There is also a subtle social dimension to this work. Group activities suggest cooperation, shared effort, and collective joy. In a time when much of life feels fragmented or digital, these painted scenes of togetherness feel grounding. They recall the simple, physical experiences that continue to shape Canadian identity across regions and generations.

hockey players painting

A Punch Line and An Unknown, c. 2013 Acrylic 36 x 24 x 1.5 in – Colart Collection, Quebec – Brandy Saturley

Genre art in Canada today is not nostalgic for its own sake. It is reflective, inclusive, and evolving. Through paintings of everyday moments and familiar activities, artists like Brandy Saturley contribute to an ongoing visual archive of who we are and how we live now. These works invite viewers to see their own experiences mirrored on the canvas and to recognize that the ordinary moments of Canadian life are, in fact, worth preserving.
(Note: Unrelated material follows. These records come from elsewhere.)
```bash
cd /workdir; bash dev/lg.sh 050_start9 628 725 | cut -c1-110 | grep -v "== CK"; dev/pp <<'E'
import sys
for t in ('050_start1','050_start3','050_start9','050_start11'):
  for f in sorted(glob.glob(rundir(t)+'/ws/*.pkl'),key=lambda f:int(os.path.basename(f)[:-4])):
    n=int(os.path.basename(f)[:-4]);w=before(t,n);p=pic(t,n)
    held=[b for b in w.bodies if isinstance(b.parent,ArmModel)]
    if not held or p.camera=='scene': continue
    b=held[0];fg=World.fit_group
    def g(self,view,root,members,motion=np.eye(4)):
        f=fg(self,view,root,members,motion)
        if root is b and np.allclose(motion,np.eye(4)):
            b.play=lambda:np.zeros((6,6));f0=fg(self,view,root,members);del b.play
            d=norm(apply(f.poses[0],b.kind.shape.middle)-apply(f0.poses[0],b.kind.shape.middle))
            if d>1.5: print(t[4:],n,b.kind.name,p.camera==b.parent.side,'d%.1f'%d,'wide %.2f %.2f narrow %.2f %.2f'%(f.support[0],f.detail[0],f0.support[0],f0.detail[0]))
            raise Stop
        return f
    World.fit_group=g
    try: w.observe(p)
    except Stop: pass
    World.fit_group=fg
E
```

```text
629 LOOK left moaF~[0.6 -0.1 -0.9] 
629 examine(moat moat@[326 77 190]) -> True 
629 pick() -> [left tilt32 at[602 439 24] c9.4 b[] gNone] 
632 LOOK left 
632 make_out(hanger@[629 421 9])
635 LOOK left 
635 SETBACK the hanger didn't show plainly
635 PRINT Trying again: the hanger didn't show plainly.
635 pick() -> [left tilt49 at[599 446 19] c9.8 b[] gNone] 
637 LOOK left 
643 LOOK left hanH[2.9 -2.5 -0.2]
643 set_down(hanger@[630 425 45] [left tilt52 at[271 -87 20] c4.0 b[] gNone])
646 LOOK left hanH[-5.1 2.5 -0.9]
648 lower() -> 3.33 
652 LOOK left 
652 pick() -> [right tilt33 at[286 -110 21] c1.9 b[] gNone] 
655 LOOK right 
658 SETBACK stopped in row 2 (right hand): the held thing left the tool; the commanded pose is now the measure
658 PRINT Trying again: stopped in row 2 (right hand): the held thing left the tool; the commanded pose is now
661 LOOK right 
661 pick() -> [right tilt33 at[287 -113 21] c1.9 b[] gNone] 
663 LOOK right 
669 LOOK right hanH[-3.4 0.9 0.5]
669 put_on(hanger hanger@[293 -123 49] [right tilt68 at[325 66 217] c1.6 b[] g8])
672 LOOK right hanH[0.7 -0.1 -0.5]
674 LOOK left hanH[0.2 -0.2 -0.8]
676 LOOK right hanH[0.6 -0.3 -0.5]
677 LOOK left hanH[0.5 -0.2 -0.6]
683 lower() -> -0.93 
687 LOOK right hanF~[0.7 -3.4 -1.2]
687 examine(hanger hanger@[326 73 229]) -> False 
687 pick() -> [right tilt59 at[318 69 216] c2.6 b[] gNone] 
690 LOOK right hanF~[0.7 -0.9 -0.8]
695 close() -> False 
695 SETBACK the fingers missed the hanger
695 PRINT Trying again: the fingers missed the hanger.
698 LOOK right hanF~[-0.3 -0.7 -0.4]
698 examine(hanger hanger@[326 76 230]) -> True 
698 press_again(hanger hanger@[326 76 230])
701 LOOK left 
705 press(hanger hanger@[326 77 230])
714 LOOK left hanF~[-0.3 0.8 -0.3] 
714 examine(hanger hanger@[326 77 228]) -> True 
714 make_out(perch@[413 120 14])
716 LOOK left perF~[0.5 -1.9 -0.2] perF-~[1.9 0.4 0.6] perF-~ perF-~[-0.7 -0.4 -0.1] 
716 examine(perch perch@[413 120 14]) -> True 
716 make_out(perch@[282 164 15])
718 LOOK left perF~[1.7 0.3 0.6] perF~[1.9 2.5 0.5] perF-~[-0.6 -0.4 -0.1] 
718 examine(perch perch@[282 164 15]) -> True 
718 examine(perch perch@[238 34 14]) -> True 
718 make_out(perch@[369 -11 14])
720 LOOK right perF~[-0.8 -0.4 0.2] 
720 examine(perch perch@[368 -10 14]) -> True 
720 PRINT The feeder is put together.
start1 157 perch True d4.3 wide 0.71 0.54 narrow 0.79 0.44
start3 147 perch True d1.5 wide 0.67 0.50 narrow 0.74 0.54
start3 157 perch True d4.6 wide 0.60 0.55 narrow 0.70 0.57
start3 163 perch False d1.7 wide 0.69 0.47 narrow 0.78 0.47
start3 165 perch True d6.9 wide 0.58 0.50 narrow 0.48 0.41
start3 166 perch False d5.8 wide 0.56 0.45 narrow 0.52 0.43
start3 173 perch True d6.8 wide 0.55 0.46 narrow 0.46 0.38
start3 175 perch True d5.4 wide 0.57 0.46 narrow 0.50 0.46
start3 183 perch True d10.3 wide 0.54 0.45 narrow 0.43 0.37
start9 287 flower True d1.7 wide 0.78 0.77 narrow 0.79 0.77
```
In capturing people at play, at rest, and in relationship with the land, contemporary Canadian genre painting affirms a powerful idea: culture is not only built through monuments or milestones, but through shared moments that quietly repeat themselves, season after season, across the country.

Contemporary Canadian Genre Art

Stare Time at Lake Louise, c. 2018 Acrylic 30 x 48 x 1.5 in – Brandy Saturley

What Nearly 20 Years of Painting Canada Has Taught Me

After nearly two decades of painting my way across Canada, one thing has become abundantly clear: Canada is not one art scene. It never was. After nearly 20 years painting Canada one thing is clear – Regionalism is alive and well, quietly shaping subject matter, price points, conversations, and even how artists and collectors relate to one another.

Every province carries its own visual accent.

20 Years Painting Canada

The Wild Life – Miller Art Gallery, Edmonton AB – 2025 – Brandy Saturley

The landscapes change, yes, but so does the emotional temperature of the work. The West leans into space, light, and openness. The Prairies carry restraint, repetition, and horizon lines that stretch patience and perspective. Ontario often balances concept with commerce. Quebec moves confidently between tradition and experimentation. Atlantic Canada holds history close, with work that feels weathered, human, and deeply rooted. The North resists simplification altogether.

These regional differences still matter. They inform what gets painted and what gets collected.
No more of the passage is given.